Bell still bullish on BA609 despite Osprey difficulties
The fortunes of the Bell/Agusta BA609 are closely linked to those of the U.S.

The fortunes of the Bell/Agusta BA609 are closely linked to those of the U.S. Marines’ MV-22 Osprey tiltrotor transport, still grounded following a pair of well-publicized fatal accidents and even more sensational charges of records falsification and related wrongdoing by senior Marine program managers. In a recent interview, undersecretary of defense Pete Aldridge said he doubted the Marines’ remaining fleet of eight Ospreys would return to flight status before the end of the year.

Bell and program partner Agusta wanted to get their BA609 prototype airborne before the end of the year but have admitted to delays. Work on the first and second prototype BA609s is now proceeding in the same Bell Helicopter hangars from which the first prototype V-22 Ospreys rolled out some 13 years ago in Arlington, Texas, and while the Marines’MV-22 has suffered through an agonizing, sometimes tragic decade-and-change of design, redesign, modification, cancellation and resurrection, the Bell/Agusta BA609 has had smoother sailing so far.

The first BA609 had its Pratt & Whitney Canada PT6C-67A engines installed in mid-July, with ground runups set to begin early next month and first flight expected to slip into January.

Systems testing of the first BA609, especially of its Rockwell Collins Pro Line 21 avionics, is ongoing. Early summer saw shipment to Bell of the BA609’s flight control software from BAE Systems in Santa Monica, Calif. (Among the honors of being the first production civil tiltrotor and the first production pressurized rotorcraft, the BA609 will also be the world’s first fly-by-wire general aviation aircraft.)

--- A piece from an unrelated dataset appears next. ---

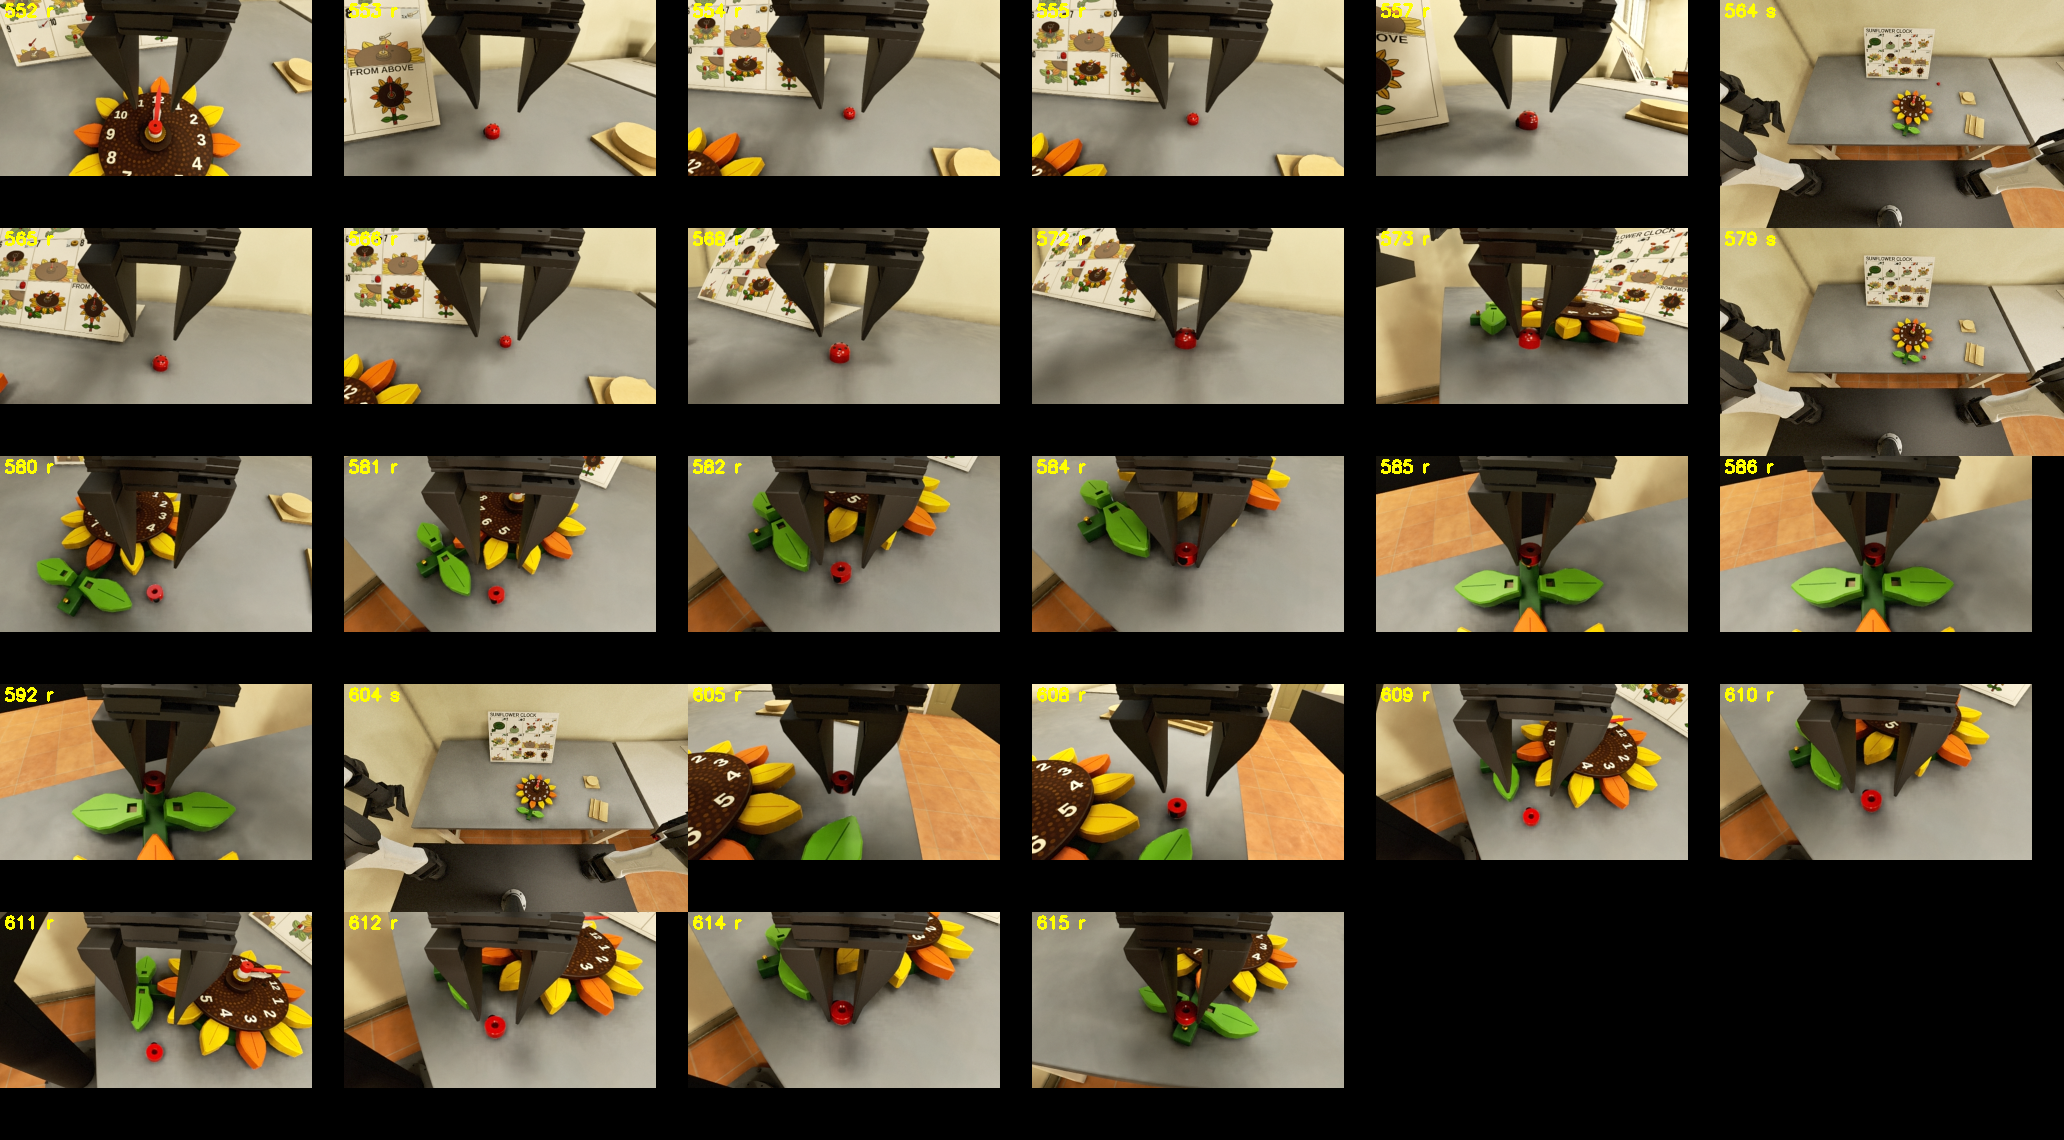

The basic fuselage of the second prototype is nearly complete. Upon completion, it will be used for mandatory proof-loads testing of the cockpit and prop-rotor structure. The aeroelastic stability of the wing and tilting nacelles will also be evaluated using this aircraft.

An Airplane or a Helicopter?

All of these tests are required by the FAA, which, like Agusta and Bell, is breaking ground in the BA609 certification process by combining relevant elements of FAR Part 25 (airworthiness requirements for transport category airplanes) with rules from Part 29 (airworthiness requirements for rotorcraft). The unique nature of tiltrotor technology (is it an airplane or a helicopter?) provides aeronautical certification authorities with a “neither fish nor fowl” conundrum.

To smooth the BA609’s path to international acceptance, Bell some time ago applied to Europe’s Joint Aviation Authorities (JAA) for certification of the civil tiltrotor. However, daunted by the JAA process, Bell has since withdrawn that application, opting instead for certification in non-U.S. nations on a case-by-case basis. (This money-saving move is likely driven by the fact that the bulk of BA609 sales have come from U.S. buyers.)

Future operators of the BA609 in the U.S. and elsewhere will be both cheered and sobered by the first flight of a production-configured civil tiltrotor aircraft late this year, for when that first BA609’s wheels clear the tarmac, the first payment on the roughly $10 million aircraft, set at 25 percent of the purchase price, will be due.

Bell maintains that while there has been some order turnover in recent months, prompted by a combination of the ongoing economic downturn and uncertainties over tiltrotor technology raised by the well-publicized problems with the U.S. Marines’ MV-22 Osprey program, new orders have arisen to replace those lost. Total backlog for the Osprey stands at “more than 80,” according to Donald Barbour, Bell/Agusta Aerospace marketing director.

In its nine-passenger initial configuration (there is talk of later, stretched, higher-capacity editions of the BA609) the world’s first civil tiltrotor is designed to be a 16,800-lb-mtow aircraft with a 5,500-lb useful load and enough power to perform Category-A operations at its maximum weight. That payload will be transported over a no-fuel-reserve range of 750 nm with a designed cruise speed (airplane mode) of 275 kt. With an operational ceiling of 25,000 ft, the BA609 will be the world’s first commercial pressurized production rotorcraft, with a cabin designed to a cruise pressure differential of 5.5 psi (The MV-22 is also pressurized).

A total of four BA609 test items are planned, with one of them intended as a static and fatigue test article. That series of tests, aimed at putting the airframe through the equivalent of 40,000 flight hours, will begin this month and is scheduled to conclude in 2003.

Not all of the flight tests will be in Texas. Under the terms of the Bell/Agusta agreement, half of that work will take place at Agusta’s Cascina Costa, Italy plant, where Agusta will have two of the prototype BA609s. Assuming all goes well, FAA certification will be granted in December 2003, with launch customer deliveries beginning a month later.

Ironically, if the convention had gone as scheduled last month, attendees would not have seen the BA609 mockup because it was in Duxford, England, for Helitech 2001 (September 25 to 28). With NBAA 2001 now scheduled for December, the mockup just might make the show.